Quest’anno ricorre il seicentesimo anniversario della nascita di san Nicolao della Flüe, santo patrono della Svizzera. Un uomo che decide di abbandonare tutto per ritirarsi a vita eremitica, per stare tutto il tempo solo con Gesù, digiunando completamente (si nutriva soltanto accostandosi all’Eucaristia). Ma questa forma di vita non coincide affatto con un “tirarsi fuori” dal mondo. Anzi, Nicolao diventa un punto di riferimento e di confronto per tutti: poveri contadini, ricchi signori, politici e prelati. Viene in mente quella frase di don Giussani: la prima attività è una passività, altro che “Forza compagni, / rovesciamo tutto / e costruiamo / un mondo meno brutto”.

Una gita

Anche il giocone è ispirato a San Nicolao e all’assemblea c’è chi interviene dicendo: «Io sono sempre stato negato a giocare, giravo alla larga il più possibile dai campi da calcio. Ma ieri guardavo stupito i miei figli, imbranati come il padre, giocare senza riserve. E mi sono chiesto: ma che razza di amicizia c’è qui per attirarli così e farli giocare senza vergogna?». E allora capisci che anche il gioco nelle nostre vacanze non è per riempire il tempo; serve per crescere: piccoli e grandi.

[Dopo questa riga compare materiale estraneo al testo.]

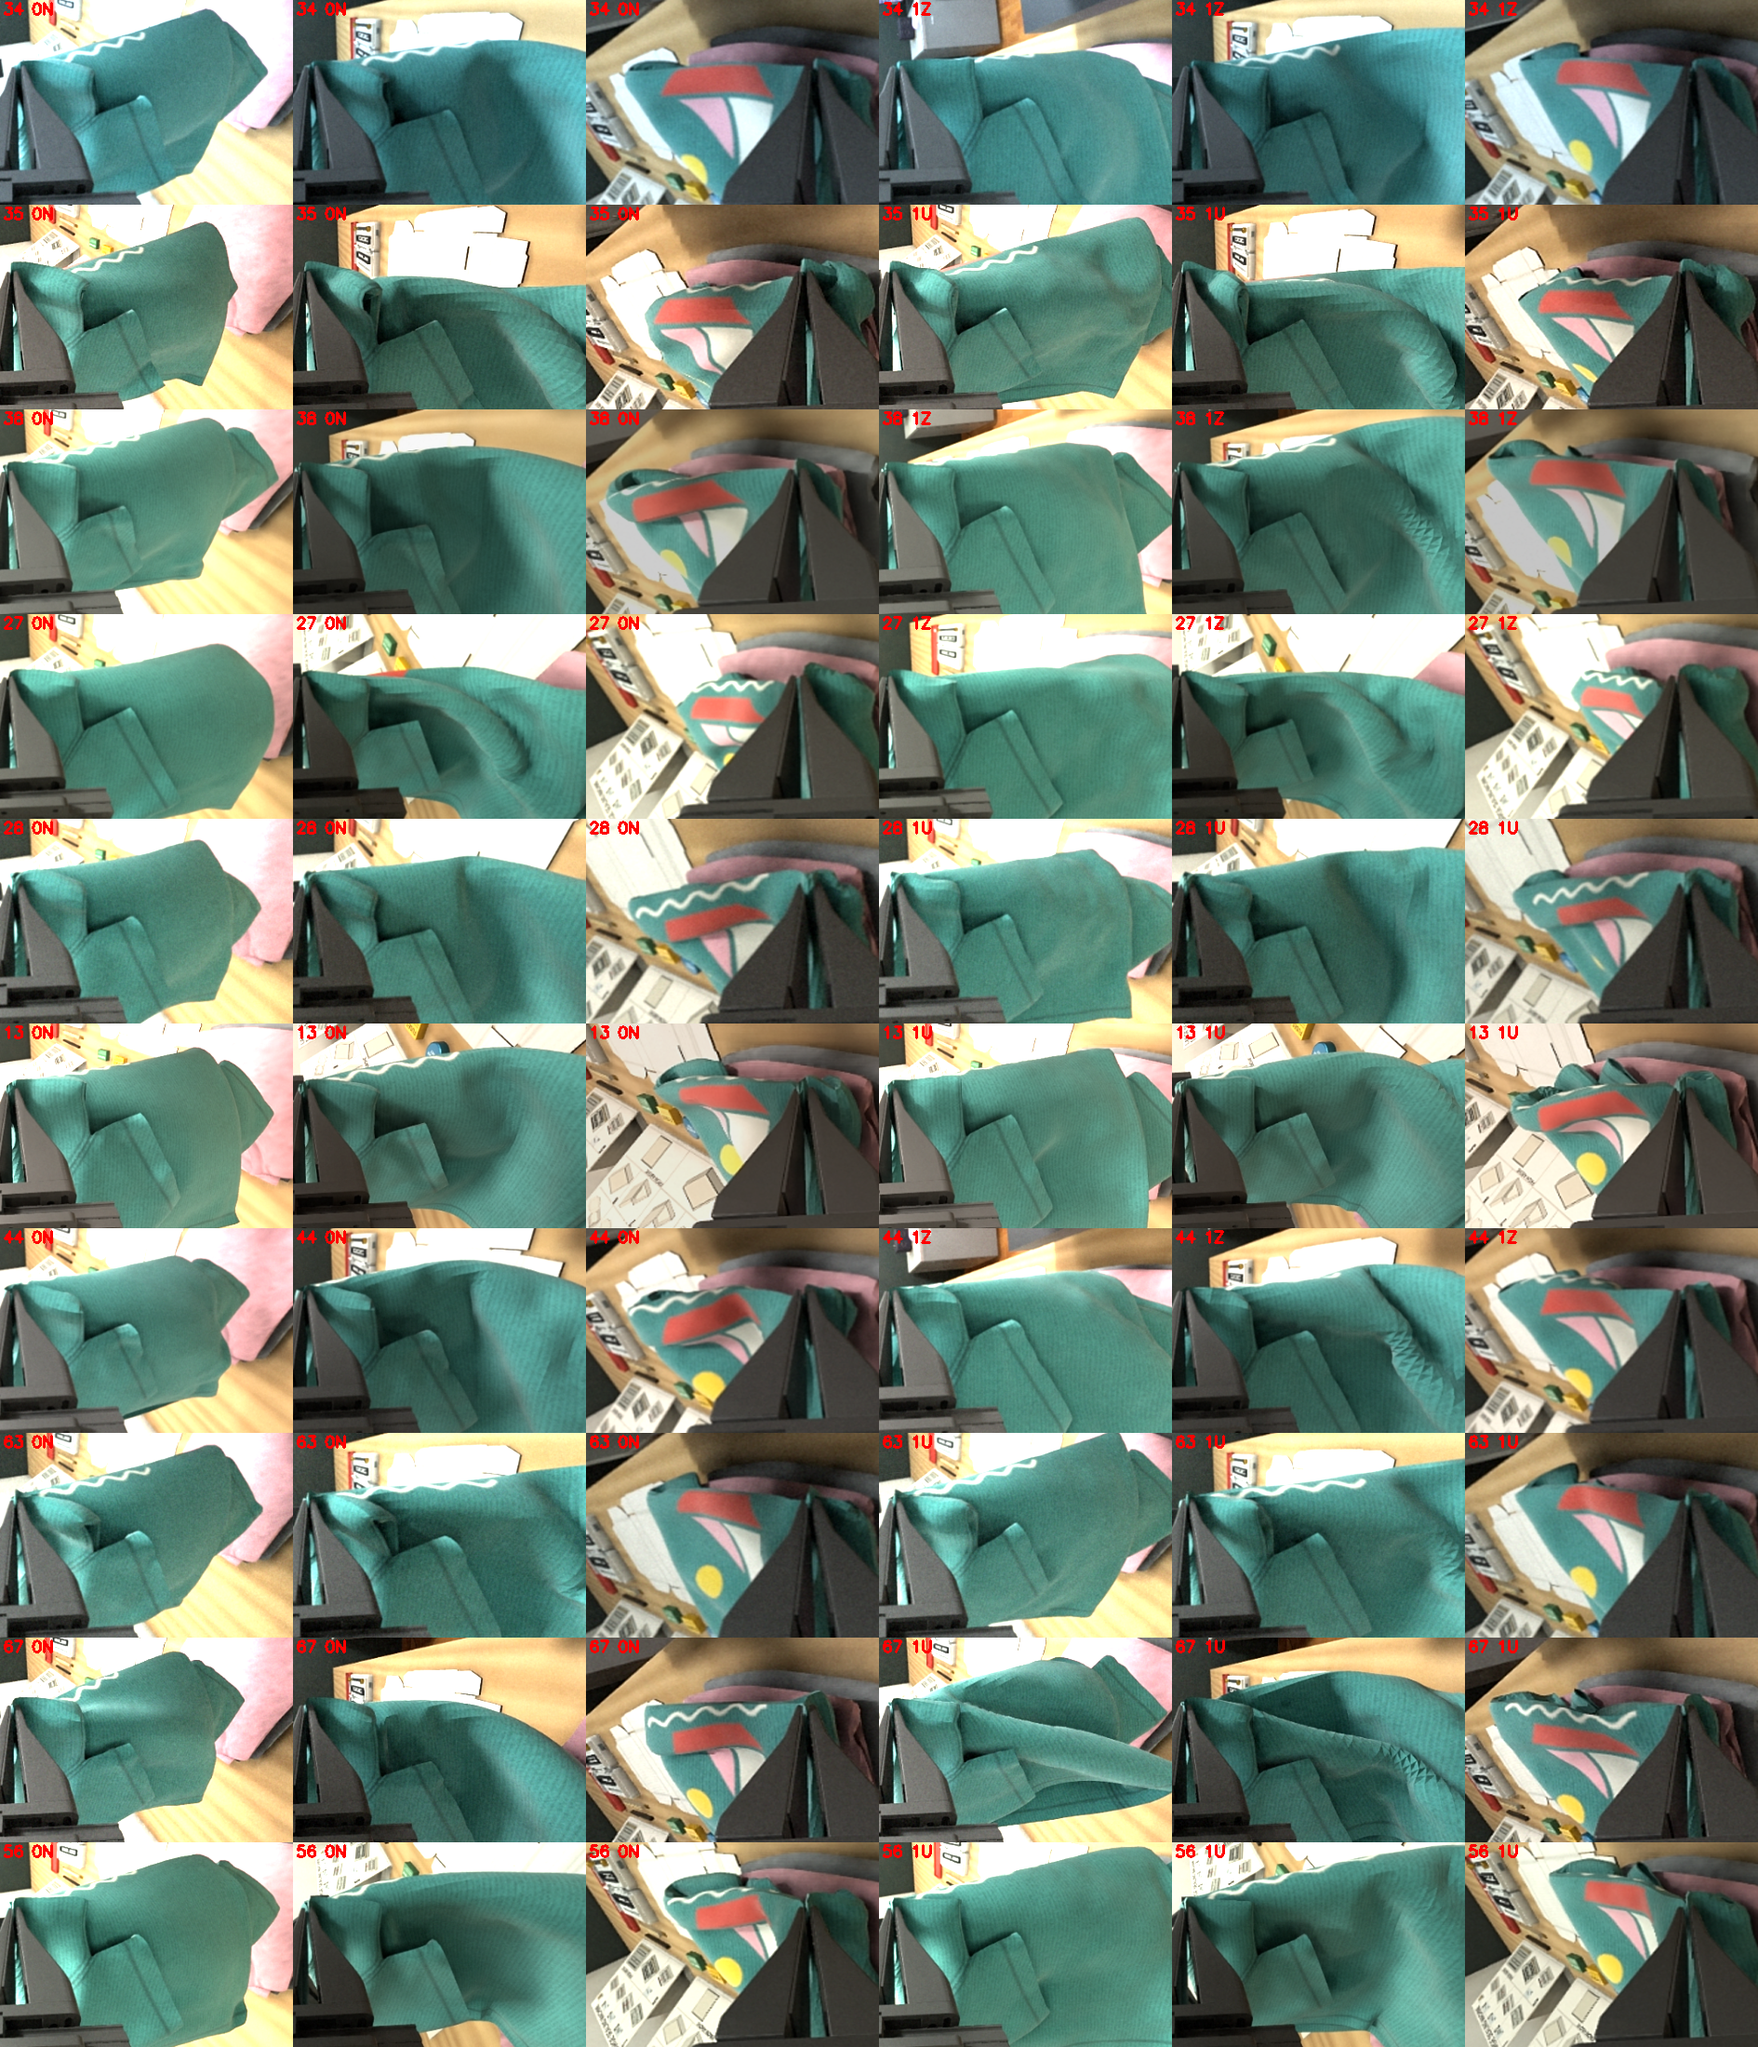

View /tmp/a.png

Alla fine di questa settimana così intensa mi chiedo: come avremmo potuto intercettare tutta questa ricchezza se la salvezza non ci interessasse più? Certo, se gioco tutte le mie carte - interrogativi, difficoltà, desideri -, e poi guardo, guardo, come Lui mi risponde.
Scendendo lungo i tornanti mi riviene in mente l'invito che Dio fa all’uomo ne Il Mistero dei Santi Innocenti di Péguy, citato all’inizio della vacanza: «Siate dunque infine, siate come un uomo / che sta in una nave sul fiume / E che non rema sempre / E che a volte si lascia andare sul filo dell’acqua».